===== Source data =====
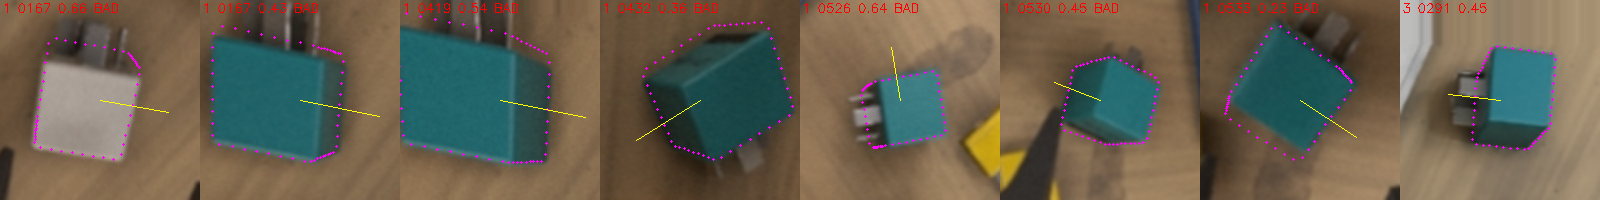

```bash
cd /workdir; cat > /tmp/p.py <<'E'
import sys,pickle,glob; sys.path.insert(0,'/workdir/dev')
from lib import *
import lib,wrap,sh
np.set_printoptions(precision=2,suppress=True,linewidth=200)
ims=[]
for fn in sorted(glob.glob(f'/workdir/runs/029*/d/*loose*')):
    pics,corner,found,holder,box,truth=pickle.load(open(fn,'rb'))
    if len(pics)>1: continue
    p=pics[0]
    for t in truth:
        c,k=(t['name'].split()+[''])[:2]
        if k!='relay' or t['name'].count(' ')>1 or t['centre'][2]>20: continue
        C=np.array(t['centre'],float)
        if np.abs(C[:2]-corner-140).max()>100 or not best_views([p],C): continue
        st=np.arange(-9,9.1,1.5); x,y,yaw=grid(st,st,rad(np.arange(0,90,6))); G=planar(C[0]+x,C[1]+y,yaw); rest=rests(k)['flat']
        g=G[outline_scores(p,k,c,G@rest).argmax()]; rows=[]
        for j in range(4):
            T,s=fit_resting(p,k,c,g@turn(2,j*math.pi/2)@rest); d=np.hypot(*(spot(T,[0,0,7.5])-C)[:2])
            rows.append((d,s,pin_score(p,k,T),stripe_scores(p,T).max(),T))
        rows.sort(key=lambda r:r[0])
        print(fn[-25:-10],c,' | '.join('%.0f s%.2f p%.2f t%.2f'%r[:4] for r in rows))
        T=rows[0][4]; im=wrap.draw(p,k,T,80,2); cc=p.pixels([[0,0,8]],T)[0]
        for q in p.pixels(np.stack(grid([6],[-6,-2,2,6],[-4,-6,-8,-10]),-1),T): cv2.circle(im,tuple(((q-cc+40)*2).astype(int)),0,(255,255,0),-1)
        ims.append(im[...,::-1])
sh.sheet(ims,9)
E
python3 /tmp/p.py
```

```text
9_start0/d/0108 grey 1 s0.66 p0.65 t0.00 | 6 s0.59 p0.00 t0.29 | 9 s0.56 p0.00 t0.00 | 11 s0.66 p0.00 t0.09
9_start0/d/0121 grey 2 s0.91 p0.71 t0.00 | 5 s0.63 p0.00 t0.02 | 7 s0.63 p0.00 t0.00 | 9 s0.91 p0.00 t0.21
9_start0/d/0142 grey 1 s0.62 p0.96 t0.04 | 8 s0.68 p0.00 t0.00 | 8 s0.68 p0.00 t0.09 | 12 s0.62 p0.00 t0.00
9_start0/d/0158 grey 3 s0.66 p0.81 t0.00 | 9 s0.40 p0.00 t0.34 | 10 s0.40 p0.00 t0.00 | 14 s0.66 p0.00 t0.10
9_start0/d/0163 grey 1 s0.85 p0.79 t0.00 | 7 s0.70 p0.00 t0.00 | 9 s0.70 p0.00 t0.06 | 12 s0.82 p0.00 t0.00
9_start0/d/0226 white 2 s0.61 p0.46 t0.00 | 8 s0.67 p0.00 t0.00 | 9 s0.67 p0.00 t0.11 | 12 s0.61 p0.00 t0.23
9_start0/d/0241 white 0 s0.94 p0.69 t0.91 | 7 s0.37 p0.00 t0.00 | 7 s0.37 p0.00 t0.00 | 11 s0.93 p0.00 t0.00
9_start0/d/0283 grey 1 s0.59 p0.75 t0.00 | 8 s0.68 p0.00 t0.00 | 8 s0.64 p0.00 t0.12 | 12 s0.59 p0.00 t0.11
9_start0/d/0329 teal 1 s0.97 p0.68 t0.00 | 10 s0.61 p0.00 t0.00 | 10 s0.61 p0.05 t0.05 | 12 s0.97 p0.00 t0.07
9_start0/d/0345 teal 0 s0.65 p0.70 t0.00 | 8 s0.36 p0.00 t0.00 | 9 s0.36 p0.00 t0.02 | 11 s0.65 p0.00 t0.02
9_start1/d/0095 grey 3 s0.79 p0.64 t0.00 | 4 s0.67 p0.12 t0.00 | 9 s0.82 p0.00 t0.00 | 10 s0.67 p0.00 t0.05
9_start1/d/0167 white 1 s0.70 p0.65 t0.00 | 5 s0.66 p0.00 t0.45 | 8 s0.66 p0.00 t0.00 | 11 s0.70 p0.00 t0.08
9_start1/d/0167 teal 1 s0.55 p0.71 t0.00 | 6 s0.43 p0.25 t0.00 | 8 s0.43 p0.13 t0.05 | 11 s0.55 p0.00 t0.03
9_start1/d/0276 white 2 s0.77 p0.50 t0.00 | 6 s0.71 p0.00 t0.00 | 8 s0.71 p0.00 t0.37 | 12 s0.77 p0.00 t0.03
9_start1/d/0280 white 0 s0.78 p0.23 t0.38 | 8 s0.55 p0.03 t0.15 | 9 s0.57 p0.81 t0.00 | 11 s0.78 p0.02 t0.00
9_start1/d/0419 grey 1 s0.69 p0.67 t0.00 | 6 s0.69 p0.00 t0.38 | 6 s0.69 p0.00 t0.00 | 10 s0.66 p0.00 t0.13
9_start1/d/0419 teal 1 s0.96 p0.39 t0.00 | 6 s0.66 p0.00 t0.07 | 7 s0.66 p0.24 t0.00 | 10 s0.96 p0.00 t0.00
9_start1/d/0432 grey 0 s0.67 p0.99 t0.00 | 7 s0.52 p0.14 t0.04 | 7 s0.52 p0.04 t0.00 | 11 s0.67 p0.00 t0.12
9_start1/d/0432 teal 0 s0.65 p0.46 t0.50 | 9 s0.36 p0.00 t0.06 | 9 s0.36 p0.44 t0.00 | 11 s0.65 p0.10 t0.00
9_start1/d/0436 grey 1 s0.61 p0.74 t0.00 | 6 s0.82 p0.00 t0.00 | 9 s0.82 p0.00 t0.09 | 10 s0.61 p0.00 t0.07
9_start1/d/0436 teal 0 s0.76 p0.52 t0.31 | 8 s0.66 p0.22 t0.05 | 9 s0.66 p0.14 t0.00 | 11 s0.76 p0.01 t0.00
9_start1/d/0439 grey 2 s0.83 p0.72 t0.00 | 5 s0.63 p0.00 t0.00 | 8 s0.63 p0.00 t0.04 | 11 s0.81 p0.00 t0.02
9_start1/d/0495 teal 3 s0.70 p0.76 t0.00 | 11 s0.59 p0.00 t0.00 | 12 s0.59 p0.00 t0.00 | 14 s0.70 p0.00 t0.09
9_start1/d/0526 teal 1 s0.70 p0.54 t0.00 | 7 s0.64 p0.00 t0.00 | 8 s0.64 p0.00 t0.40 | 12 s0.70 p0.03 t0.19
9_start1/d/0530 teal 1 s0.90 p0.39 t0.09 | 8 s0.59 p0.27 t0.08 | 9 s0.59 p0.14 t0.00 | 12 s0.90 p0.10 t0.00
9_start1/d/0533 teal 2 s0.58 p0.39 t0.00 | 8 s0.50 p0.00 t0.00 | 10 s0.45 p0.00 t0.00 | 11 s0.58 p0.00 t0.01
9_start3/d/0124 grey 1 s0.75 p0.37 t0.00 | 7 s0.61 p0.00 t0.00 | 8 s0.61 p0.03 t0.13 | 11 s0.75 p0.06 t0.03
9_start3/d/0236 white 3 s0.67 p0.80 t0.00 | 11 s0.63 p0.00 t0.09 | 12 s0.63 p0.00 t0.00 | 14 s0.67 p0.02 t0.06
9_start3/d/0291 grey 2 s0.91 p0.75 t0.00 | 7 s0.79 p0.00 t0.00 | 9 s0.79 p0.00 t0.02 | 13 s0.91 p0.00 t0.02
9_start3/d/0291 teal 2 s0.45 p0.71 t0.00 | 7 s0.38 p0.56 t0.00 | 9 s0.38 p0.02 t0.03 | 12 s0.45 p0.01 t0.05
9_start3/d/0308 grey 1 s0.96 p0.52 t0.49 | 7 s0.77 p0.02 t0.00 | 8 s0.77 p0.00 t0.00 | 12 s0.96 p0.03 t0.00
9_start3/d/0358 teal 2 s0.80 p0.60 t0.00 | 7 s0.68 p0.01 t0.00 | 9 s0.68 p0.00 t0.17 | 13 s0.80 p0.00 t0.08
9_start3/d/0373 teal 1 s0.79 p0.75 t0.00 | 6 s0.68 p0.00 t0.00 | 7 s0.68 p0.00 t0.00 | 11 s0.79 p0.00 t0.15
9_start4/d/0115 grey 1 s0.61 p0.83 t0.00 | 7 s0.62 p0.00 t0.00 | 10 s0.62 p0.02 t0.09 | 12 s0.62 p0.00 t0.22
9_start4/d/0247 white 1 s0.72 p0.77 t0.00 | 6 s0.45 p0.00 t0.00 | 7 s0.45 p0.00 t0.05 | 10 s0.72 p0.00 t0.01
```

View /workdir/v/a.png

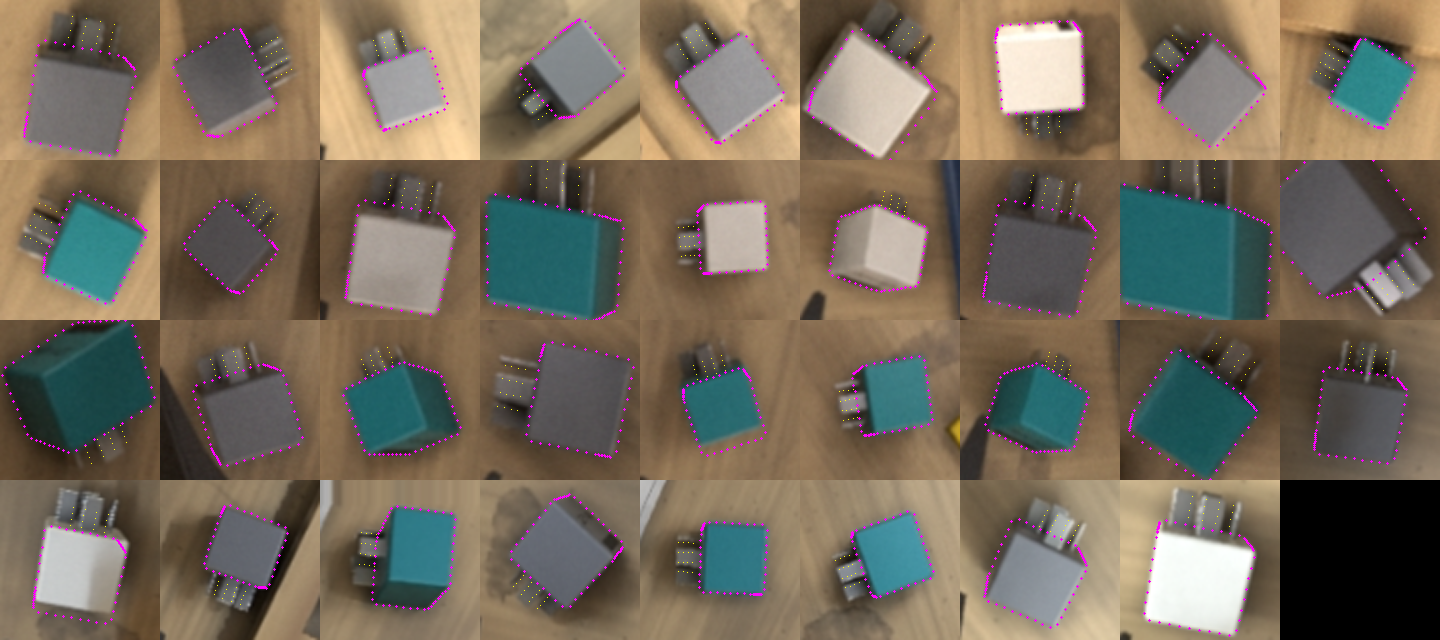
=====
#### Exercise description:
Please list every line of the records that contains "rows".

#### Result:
        g=G[outline_scores(p,k,c,G@rest).argmax()]; rows=[]
            rows.append((d,s,pin_score(p,k,T),stripe_scores(p,T).max(),T))
        rows.sort(key=lambda r:r[0])
        print(fn[-25:-10],c,' | '.join('%.0f s%.2f p%.2f t%.2f'%r[:4] for r in rows))
        T=rows[0][4]; im=wrap.draw(p,k,T,80,2); cc=p.pixels([[0,0,8]],T)[0]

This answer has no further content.